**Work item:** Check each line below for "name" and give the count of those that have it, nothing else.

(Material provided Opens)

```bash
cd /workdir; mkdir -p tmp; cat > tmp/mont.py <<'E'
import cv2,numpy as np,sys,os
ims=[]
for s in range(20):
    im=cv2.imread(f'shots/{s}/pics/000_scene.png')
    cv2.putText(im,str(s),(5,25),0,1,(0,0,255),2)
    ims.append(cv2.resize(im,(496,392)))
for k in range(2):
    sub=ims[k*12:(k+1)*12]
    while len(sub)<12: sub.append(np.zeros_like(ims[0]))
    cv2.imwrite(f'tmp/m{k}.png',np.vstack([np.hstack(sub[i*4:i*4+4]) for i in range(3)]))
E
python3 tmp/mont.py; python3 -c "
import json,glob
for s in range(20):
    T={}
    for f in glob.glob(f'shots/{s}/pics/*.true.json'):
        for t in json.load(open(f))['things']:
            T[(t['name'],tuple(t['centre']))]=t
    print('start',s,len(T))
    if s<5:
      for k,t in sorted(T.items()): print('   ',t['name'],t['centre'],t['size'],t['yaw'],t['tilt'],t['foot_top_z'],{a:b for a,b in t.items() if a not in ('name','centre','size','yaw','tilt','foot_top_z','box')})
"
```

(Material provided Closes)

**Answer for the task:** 2